Зарембе показалось, что под ним зашатался стул. "Думал же об этом, догадывался, что тут нечисто. Но даже в голову не могло прийти, что тут откровенное воровство, что это все от Кушнира".
- Разве я от тебя многого прошу, Максим? - тронул Зарембу за плечо Курашкевич. - Забери ты этот чертов документ. Ты же не только Кушнира гробишь, ты мне копаешь могилу. Мне и всей нашей семье. - Голос у Курашкевича стал жалобным, скулящим. - Ну, что, решил показать свою принципиальность? А сам жил, пил, гулял в моем доме! Да если бы не я… - Курашкевич запнулся. - Валя бы с тобой и дня не жила. Я ее упросил, убедил, что семья у нас будет. И ты так меня благодаришь?
Заремба вдыхал сладковатый запах цветов, который приносило из сада, и его подташнивало. Жил в чужом доме!.. Курашкевич ее убедил, уговорил, и теперь ожидал от него платы…

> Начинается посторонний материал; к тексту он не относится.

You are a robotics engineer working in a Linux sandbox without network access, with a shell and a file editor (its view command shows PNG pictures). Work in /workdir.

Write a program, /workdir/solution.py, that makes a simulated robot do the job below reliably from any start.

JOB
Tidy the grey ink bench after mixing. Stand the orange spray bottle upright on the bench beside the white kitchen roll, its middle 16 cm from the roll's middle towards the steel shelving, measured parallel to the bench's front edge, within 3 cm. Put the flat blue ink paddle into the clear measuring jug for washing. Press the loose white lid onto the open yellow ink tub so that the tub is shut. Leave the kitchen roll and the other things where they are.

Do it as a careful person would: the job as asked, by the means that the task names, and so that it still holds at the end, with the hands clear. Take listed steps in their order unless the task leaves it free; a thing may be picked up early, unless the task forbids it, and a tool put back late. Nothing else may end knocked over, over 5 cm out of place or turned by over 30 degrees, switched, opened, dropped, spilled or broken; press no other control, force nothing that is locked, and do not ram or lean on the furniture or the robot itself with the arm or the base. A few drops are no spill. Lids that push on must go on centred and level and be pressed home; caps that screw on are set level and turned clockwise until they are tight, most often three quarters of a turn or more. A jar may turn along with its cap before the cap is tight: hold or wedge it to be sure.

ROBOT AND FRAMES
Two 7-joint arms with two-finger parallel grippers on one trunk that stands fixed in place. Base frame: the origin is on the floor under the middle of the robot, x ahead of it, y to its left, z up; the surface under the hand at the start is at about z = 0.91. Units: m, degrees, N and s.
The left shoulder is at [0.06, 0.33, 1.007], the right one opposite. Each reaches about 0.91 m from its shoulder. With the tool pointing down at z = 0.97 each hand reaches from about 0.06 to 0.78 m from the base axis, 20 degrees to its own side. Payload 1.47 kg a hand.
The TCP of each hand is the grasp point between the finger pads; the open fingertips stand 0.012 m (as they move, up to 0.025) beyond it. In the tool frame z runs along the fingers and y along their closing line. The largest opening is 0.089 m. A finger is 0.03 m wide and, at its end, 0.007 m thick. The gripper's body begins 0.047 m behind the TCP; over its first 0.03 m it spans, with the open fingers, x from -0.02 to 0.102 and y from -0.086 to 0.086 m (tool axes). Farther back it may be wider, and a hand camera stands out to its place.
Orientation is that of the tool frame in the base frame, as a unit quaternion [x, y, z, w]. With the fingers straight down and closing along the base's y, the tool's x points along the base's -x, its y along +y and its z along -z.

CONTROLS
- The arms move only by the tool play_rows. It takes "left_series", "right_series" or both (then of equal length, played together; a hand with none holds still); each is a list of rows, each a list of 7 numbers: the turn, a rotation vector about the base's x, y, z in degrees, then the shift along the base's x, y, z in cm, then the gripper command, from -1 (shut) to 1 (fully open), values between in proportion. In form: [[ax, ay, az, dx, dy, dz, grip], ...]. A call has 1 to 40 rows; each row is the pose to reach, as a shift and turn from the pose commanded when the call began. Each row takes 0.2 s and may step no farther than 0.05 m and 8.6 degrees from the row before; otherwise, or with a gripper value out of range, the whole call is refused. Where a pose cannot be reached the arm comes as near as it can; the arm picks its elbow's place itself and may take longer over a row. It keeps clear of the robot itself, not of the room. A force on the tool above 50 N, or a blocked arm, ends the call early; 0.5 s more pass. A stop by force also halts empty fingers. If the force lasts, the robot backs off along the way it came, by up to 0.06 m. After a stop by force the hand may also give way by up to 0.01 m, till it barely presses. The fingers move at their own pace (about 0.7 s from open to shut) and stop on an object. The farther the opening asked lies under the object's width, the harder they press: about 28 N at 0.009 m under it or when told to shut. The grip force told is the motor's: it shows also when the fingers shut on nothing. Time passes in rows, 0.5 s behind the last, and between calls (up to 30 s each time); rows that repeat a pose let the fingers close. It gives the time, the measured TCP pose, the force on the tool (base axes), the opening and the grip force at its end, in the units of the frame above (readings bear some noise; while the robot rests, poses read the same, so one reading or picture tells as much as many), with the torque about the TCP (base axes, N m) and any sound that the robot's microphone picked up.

Да, в его отношениях с Валей было что-то нехорошее, недолговечное, словно вымученное. Но чтобы так, чтобы до такой степени?.. Бегал, как последний дурак, к театру, ждал, когда кончится спектакль - до глубокой ночи… Потом узнал о ее давней болезненной любви к Рубанчуку. Не хотел ни о чем думать, пусть все пройдет, само исчезнет, ведь есть же материнский долг. А выходит, Курашкевич ее неволил!
- …другой бы мне руки целовал за мои добрые дела, - ворвался в его сознание скулящий голос тестя. - Такую жену имеешь!.. Все ради вашего счастья!.. Пятнадцать лет нежился в пуховиках…
У Зарембы дрожали руки. Хотелось схватить тарелку и - наотмашь, не думая, не глядя… Но вдруг он неожиданно остыл. Что-то в словах тестя было правдой. Давно пора прозреть. Катер, рыбалка, вечерние прогулки по Днепру… Нет, нет, только не это. Были и ночи одиночества, и поздние вечера, когда жена приходила после спектакля уставшая, с разгульным хмелем в глазах, отчужденная, с грубоватой усмешкой. Актерский мир - ничего не поделаешь! - утешал он себя. Всю свою любовь отдал дочери. Детская любовь не обманчива. Вот они вдвоем, ночь накатывается из-за Днепровских плавней, все небо в иллюминации звезд, в доме тишина, телевизор выключен. Светочка спит в своей кроватке, полуоткрытые губы что-то бормочут во сне. Может, маму зовут? А может, рассказывают о своей утренней детской грусти?
- За вашу заботу обо мне я вам благодарен, Порфирий Саввич, - преодолевая жгучую боль в груди, сказал наконец Заремба. - А сейчас, право, вам стоит подумать о своей внучке.